Set a time horizon. Six months to prove product-market fit in one city. Twelve months to expand to three cities. Eighteen months to reach break-even unit economics. The interviewer wants to see that you think in phases across a multi-year plan.

A worked example

Say the prompt is: "Should DoorDash enter Nigeria?"

Here is a crisp answer using GATES:

Goal: Growth. DoorDash has saturated the United States and needs new revenue streams. Nigeria offers a young, urbanizing population with rising smartphone adoption.

Audience: Start with urban professionals in Lagos who already order food through WhatsApp groups and informal delivery apps. This segment has disposable income and smartphone penetration.

TAM: Lagos has about 15 million people. Estimate 3 million with smartphones and discretionary income. If one million order once a week at an average ticket of $8, that is $416 million in annual gross order value.

Entry mode: Partner with an existing Nigerian logistics startup like Gokada. A partnership gets DoorDash into the market in six months instead of two years. It also sidesteps the challenge of building a driver network from zero.

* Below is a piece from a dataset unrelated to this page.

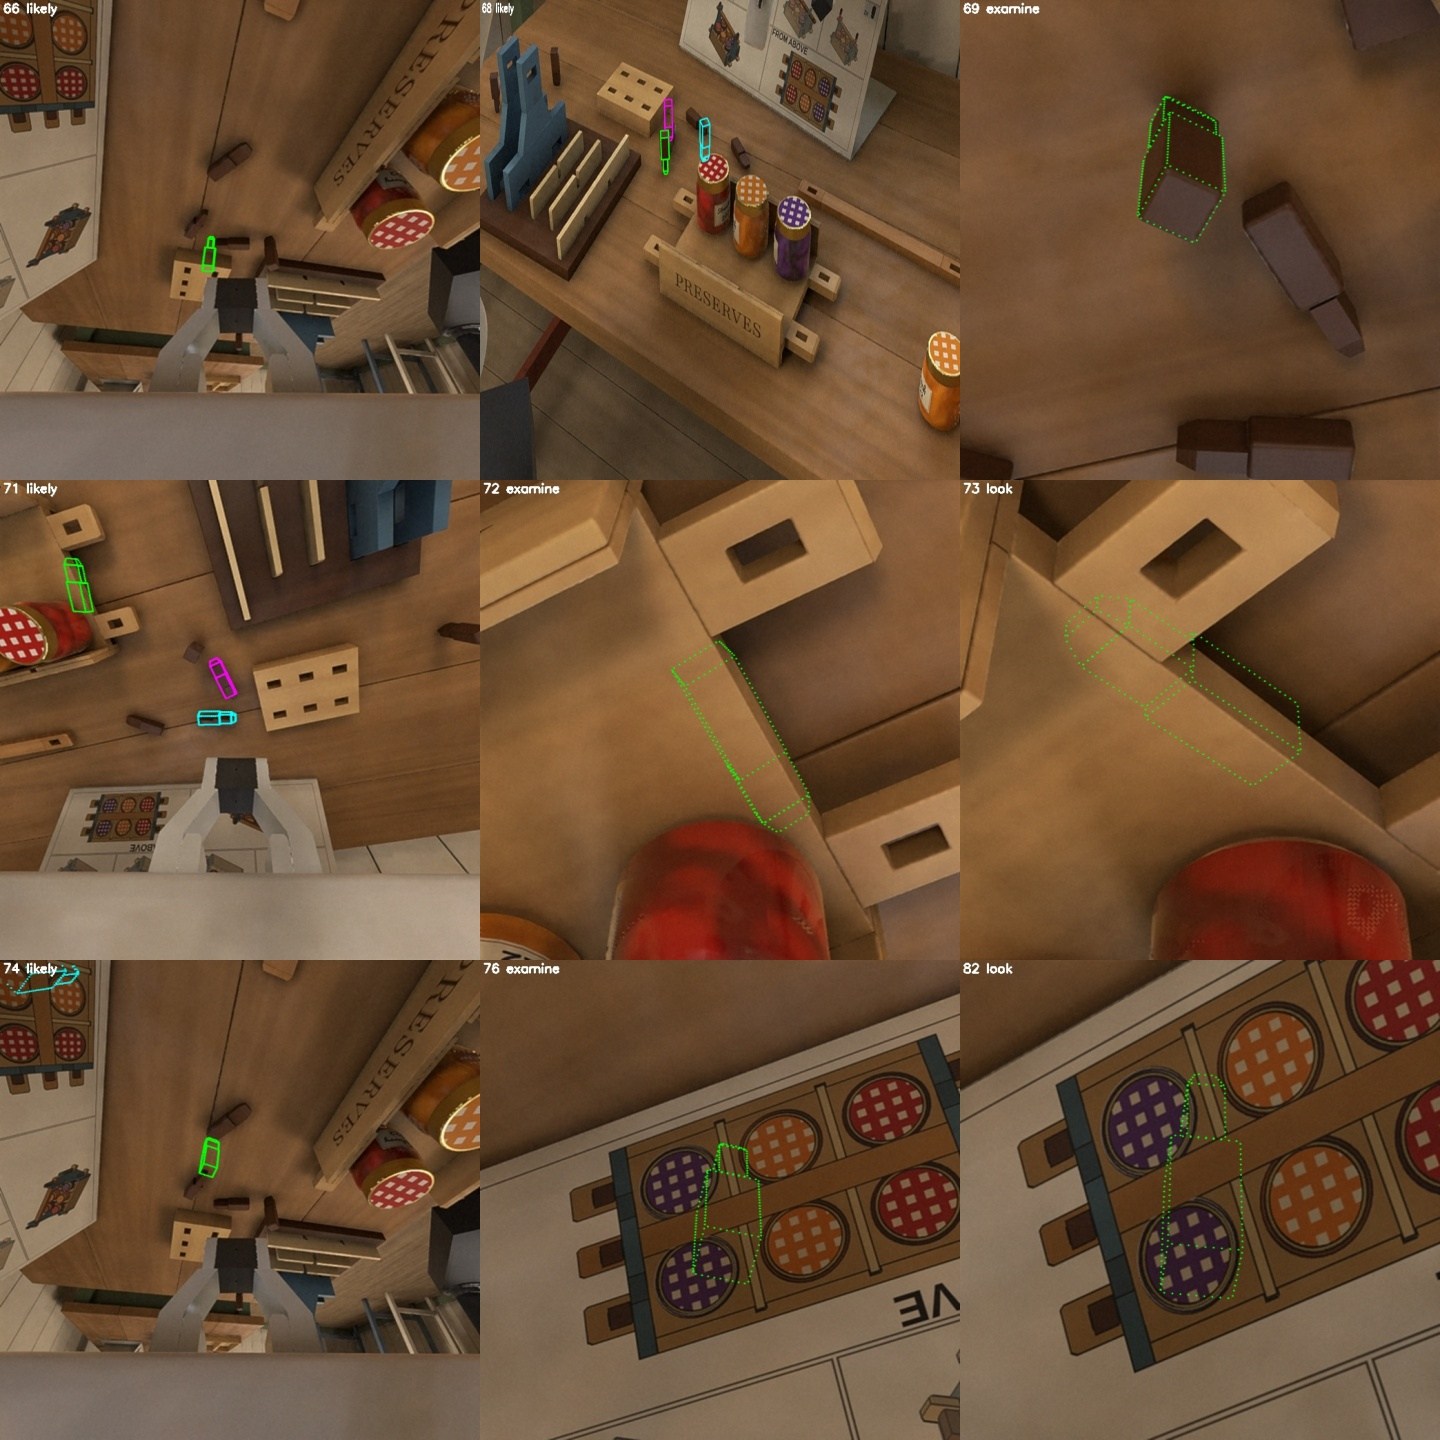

Success metrics: Primary metric is weekly active orderers in Lagos. Supporting metrics are courier utilization, order defect rate, contribution margin, and merchant retention. Target 100,000 weekly orderers in month twelve.

That answer takes about eight minutes to deliver. It shows structure, commercial reasoning, market awareness, and judgment.

Common traps

Watch out for four common mistakes in market entry questions:

  1. Skipping clarifying questions and diving into a memorized framework
  2. Sizing the market but ignoring unit economics
  3. Picking an entry mode without comparing alternatives
  4. Forgetting to name a success metric with a time horizon

The first trap shows up most often. Candidates are so eager to show off a framework that they forget to ask what the company actually wants. Take 60 seconds to confirm the prompt with your interviewer before you jump into strategy.

Practice drills

Try these prompts on your own. Give yourself 30 minutes each:

  1. Should Spotify launch in India?
  2. Should Stripe expand into Southeast Asia?
  3. Should Netflix enter Nigeria with a local-language tier?
  4. Should Airbnb build a separate product for rural China?

Record yourself. Listen back. Count how many times you say "maybe" or "I think." Replace those with specific numbers and clear trades. That is how you sound like a senior PM instead of a junior candidate.

Final advice

Market entry questions reward candidates who think like a CEO for 30 minutes. Your job in this answer goes beyond feature work. You become a capital allocator, a strategist, a marketer, and an operator. Show the interviewer you can hold all four roles in your head at the same time.

Start with the goal. Define the audience. Size the market. Pick an entry mode. Name your metrics. Then stop talking and let the interviewer drive the dialogue. The best candidates leave room for back-and-forth with the interviewer.